IEEE Open Journal of Engineering in Medicine and Biology
|February 5, 2025
Summary
This study introduces xCEL-UNet, a deep learning model for accurate 3D bone reconstruction and clinical assessment of the glenohumeral (GH) joint, improving preoperative planning for shoulder replacement surgery.
Area of Science:
- Orthopedic Surgery
- Medical Imaging
- Artificial Intelligence in Medicine
Background:
- Accurate preoperative planning for shoulder arthroplasty necessitates precise glenohumeral (GH) joint digital models and reliable clinical staging.
- Current methods may lack the precision required for optimal surgical outcomes.
Purpose of the Study:
- To develop and validate a dual-task deep network, xCEL-UNet, for simultaneous 3D bone reconstruction and clinical assessment of the GH joint.
- To enhance preoperative planning for shoulder replacement surgery through improved digital modeling and staging.
Main Methods:
- xCEL-UNet, a deep learning model, was designed for humerus and scapula bone reconstruction from CT scans.
- The network also assessed three clinical conditions: osteophyte size (OS), joint space reduction (JS), and humeroscapular alignment (HSA).
- Transfer learning was employed on a dataset of 571 patients to optimize segmentation and classification.
Main Results:
- The model achieved high accuracy in bone reconstruction, with median RMSEs of 0.31 mm (humerus) and 0.24 mm (scapula), and Hausdorff distances of 2.35 mm and 3.28 mm, respectively.
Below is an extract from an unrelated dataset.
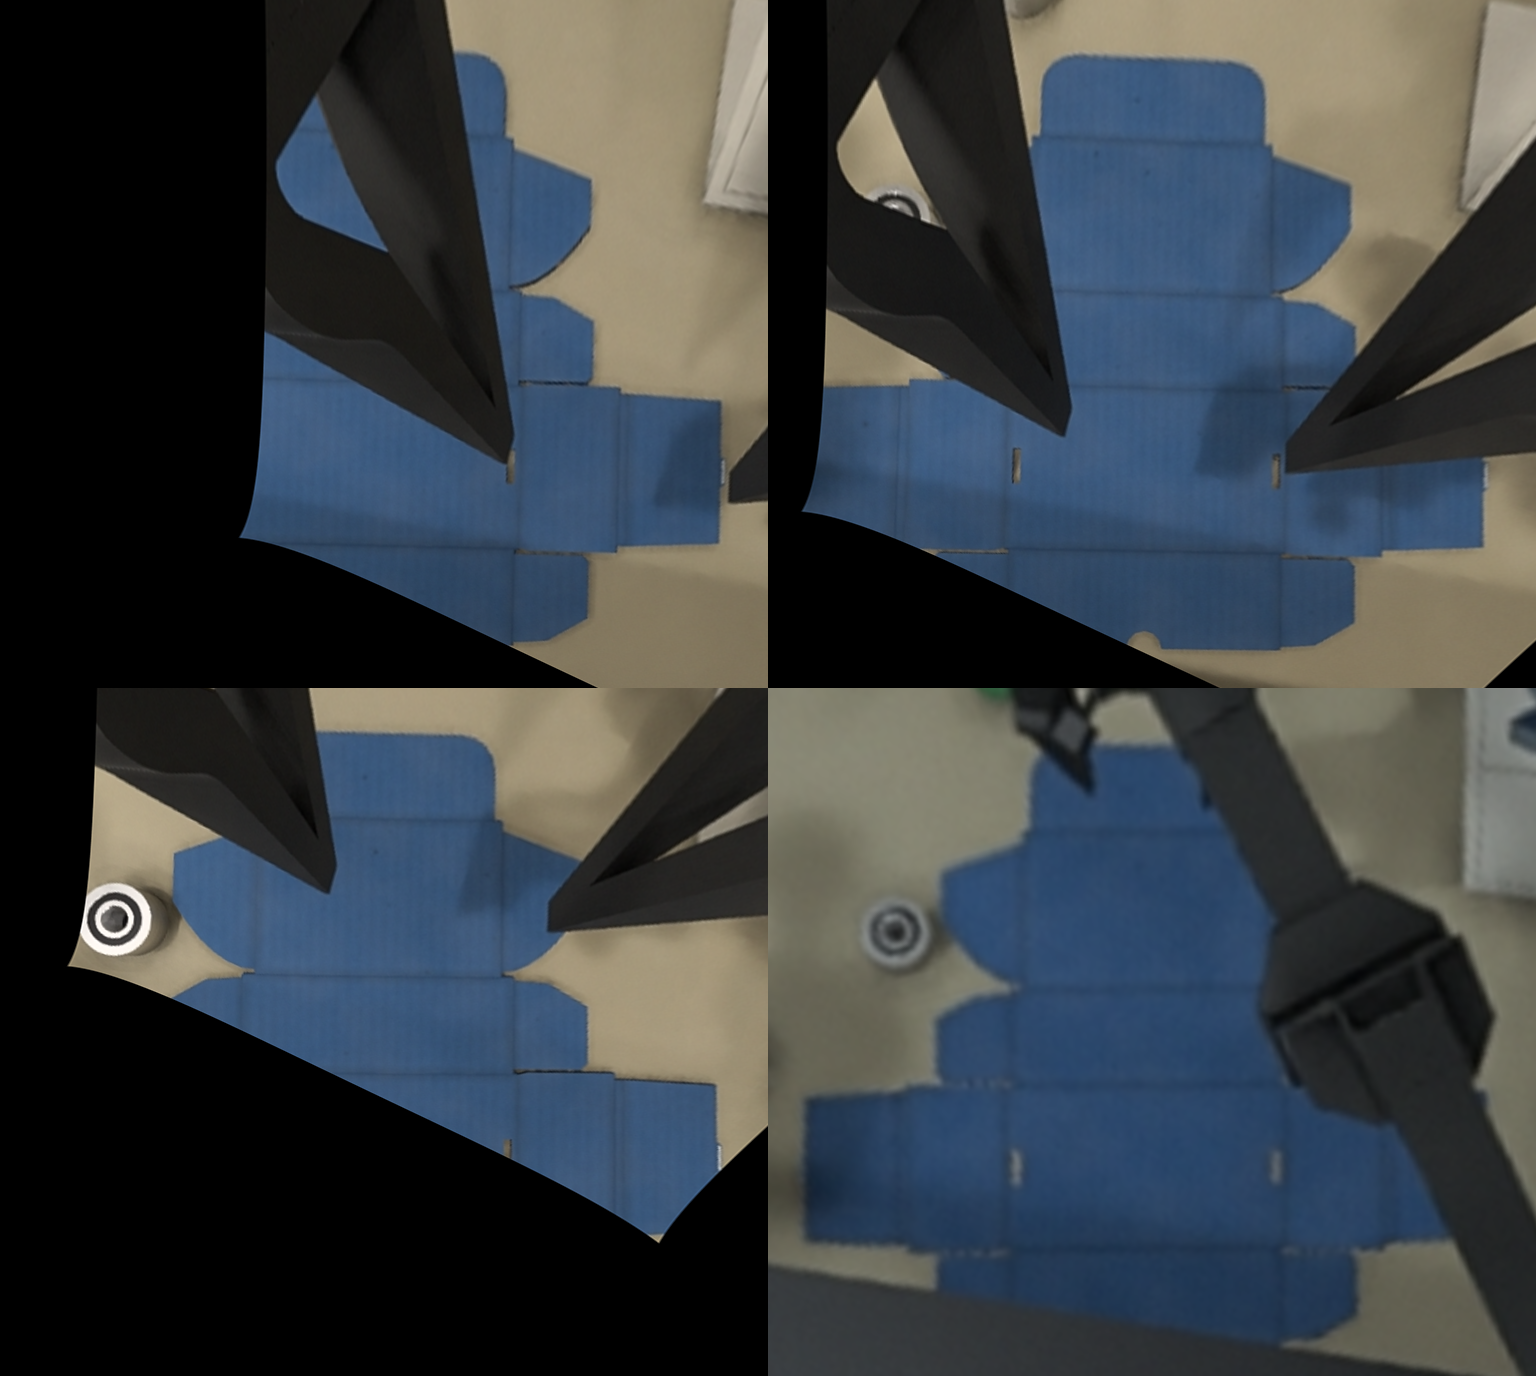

- Classification accuracy for clinical staging was 91% for OS, 93% for JS, and 85% for HSA.
- GradCAM visualization confirmed the network's interpretability.
Conclusions:
- The xCEL-UNet framework provides accurate 3D bone surface reconstructions of the GH joint.
- It offers dependable clinical assessments, supporting therapeutic decision-making in shoulder arthroplasty.
- This AI-driven approach enhances preoperative planning for shoulder replacement.